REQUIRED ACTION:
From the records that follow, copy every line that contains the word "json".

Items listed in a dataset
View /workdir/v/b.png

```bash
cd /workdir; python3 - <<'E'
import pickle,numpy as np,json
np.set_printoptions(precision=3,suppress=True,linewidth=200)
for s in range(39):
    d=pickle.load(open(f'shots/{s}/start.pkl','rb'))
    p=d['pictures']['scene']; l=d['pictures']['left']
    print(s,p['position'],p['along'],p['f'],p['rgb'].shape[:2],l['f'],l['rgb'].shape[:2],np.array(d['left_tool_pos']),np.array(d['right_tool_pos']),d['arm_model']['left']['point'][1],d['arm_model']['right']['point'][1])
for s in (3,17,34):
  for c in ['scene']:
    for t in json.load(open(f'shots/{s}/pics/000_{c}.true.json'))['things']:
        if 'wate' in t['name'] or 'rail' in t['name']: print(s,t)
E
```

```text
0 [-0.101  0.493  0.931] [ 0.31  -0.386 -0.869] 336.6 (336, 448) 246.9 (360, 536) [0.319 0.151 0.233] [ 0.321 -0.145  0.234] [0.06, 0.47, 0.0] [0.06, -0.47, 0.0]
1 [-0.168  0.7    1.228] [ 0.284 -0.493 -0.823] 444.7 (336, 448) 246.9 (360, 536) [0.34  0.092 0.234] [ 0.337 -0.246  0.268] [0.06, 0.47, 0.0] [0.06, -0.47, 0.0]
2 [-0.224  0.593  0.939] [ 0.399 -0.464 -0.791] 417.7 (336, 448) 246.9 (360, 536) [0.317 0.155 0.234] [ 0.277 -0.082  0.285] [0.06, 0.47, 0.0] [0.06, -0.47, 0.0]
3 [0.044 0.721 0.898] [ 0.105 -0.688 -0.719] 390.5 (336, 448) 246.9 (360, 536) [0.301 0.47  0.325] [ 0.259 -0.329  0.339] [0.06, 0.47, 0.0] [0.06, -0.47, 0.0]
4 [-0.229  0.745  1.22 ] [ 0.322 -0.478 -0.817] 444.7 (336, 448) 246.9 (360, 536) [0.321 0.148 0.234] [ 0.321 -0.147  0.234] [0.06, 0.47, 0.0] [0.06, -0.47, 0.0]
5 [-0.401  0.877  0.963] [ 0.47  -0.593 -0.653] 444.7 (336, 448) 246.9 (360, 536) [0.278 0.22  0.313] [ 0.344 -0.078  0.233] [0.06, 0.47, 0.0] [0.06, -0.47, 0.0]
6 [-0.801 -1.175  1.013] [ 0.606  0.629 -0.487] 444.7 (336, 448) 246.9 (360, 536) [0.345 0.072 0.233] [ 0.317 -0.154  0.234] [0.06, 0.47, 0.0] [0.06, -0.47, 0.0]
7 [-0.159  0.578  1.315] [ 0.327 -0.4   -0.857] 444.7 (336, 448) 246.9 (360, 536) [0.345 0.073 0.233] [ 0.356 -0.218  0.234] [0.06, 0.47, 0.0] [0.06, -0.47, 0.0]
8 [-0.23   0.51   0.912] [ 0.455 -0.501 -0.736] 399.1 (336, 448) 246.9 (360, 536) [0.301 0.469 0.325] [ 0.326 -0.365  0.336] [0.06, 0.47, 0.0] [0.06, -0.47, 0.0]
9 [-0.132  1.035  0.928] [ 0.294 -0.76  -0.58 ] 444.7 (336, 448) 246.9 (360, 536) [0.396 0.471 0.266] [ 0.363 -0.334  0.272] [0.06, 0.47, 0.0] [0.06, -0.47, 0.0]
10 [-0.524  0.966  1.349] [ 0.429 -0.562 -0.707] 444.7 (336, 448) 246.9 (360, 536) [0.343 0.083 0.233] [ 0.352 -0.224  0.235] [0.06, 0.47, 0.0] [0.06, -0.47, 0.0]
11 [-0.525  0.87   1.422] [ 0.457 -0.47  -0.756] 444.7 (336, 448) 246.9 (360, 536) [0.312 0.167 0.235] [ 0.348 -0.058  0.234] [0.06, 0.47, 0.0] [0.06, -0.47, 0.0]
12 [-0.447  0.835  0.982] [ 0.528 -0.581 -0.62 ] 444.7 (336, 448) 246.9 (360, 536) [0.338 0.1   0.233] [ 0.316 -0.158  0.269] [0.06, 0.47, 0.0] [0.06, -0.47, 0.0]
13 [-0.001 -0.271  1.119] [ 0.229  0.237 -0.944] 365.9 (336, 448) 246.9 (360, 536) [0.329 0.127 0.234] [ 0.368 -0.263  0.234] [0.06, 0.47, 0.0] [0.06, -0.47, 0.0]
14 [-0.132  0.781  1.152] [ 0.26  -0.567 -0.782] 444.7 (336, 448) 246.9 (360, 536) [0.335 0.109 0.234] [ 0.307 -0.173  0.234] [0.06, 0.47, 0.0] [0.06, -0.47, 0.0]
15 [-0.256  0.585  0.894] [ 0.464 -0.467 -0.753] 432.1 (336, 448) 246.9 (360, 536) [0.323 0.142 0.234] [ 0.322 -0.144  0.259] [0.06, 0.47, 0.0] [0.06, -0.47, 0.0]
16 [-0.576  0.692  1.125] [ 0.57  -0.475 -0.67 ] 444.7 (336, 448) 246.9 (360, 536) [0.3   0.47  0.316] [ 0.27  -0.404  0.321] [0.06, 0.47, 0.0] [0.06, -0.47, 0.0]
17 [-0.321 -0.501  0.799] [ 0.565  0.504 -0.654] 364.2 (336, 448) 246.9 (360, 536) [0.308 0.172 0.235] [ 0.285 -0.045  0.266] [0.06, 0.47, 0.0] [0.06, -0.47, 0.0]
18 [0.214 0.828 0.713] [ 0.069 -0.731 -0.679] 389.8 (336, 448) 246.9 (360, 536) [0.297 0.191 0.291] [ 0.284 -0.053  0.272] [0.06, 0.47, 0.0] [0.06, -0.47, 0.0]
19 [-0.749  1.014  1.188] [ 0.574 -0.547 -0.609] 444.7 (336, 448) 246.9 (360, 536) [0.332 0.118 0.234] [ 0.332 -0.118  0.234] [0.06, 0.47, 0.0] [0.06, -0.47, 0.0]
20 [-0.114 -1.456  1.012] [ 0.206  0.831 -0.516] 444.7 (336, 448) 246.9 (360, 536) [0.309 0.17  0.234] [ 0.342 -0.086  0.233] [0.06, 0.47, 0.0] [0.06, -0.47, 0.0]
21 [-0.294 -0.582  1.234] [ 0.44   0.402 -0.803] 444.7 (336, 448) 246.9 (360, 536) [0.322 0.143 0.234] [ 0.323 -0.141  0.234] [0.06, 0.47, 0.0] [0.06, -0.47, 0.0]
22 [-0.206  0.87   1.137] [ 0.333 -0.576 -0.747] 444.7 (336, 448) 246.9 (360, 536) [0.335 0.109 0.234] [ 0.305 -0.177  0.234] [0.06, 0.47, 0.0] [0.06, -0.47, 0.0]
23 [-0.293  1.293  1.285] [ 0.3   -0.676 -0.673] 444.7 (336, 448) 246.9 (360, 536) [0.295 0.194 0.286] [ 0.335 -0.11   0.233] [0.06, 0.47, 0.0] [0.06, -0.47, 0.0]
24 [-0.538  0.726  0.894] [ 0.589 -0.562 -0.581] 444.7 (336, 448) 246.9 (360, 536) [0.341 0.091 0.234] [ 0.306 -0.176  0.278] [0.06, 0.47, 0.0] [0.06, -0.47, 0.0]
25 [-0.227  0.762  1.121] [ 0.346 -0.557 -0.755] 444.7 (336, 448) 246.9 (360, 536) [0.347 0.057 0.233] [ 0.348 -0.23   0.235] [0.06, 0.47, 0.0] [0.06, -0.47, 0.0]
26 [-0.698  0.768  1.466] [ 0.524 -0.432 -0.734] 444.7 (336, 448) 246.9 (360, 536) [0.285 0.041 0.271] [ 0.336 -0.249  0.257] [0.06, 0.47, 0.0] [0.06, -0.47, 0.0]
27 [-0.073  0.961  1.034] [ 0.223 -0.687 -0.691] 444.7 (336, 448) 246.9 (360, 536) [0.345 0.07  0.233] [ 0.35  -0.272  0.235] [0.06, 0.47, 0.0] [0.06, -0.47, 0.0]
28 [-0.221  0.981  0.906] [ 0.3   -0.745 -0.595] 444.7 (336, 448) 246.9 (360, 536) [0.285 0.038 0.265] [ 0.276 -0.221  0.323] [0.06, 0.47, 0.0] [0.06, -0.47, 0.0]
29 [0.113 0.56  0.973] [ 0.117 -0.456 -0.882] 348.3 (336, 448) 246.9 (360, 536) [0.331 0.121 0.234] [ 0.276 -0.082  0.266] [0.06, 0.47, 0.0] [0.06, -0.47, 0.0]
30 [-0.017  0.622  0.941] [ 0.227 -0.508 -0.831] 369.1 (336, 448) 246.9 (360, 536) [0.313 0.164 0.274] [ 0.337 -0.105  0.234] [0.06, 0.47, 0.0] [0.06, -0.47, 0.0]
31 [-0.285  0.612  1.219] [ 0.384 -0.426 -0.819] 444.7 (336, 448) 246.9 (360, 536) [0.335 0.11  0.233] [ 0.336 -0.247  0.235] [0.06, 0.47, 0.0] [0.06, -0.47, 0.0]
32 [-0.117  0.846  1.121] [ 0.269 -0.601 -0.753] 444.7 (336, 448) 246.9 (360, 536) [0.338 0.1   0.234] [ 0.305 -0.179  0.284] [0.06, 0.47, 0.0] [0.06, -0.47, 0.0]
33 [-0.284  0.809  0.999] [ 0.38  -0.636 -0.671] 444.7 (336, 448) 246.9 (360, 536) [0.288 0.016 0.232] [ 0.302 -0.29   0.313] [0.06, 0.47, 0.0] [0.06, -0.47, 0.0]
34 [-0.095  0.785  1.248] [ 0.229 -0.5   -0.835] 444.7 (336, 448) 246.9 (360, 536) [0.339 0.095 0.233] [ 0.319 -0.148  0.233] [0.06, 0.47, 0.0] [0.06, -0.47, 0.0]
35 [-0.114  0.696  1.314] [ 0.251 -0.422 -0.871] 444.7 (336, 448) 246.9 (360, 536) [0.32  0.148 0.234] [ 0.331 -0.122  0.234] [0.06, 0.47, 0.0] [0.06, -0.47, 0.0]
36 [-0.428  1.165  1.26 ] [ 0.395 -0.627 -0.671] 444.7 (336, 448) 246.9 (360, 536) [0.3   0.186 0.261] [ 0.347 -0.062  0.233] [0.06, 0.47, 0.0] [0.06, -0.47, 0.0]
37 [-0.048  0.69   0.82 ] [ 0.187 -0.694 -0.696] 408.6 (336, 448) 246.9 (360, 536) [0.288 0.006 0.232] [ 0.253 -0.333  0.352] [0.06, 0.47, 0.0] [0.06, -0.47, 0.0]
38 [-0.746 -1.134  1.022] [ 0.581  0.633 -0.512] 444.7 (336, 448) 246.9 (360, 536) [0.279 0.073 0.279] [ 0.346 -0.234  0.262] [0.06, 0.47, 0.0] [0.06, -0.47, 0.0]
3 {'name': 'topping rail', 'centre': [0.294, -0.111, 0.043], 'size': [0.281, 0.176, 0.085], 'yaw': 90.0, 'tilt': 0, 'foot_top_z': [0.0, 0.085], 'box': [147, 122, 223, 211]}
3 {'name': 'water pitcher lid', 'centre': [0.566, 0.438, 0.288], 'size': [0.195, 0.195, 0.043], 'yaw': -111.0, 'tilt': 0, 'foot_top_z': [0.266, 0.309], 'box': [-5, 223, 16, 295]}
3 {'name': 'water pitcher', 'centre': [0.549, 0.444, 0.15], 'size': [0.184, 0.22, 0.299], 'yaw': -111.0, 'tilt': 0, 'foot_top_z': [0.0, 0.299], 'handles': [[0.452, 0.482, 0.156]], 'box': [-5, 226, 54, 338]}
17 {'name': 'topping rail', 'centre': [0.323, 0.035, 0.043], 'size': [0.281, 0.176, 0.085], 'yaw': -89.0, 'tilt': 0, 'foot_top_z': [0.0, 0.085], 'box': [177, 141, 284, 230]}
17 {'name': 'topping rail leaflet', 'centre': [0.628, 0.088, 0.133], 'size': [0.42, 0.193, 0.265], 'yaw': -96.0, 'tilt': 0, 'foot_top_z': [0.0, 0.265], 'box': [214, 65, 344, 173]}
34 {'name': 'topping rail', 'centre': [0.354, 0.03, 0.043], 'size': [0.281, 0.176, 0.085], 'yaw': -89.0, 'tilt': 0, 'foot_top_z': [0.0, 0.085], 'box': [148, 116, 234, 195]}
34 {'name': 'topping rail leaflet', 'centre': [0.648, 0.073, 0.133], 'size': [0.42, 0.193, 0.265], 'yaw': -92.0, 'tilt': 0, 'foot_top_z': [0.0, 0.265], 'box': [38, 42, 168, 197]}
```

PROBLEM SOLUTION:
import pickle,numpy as np,json
    for t in json.load(open(f'shots/{s}/pics/000_{c}.true.json'))['things']:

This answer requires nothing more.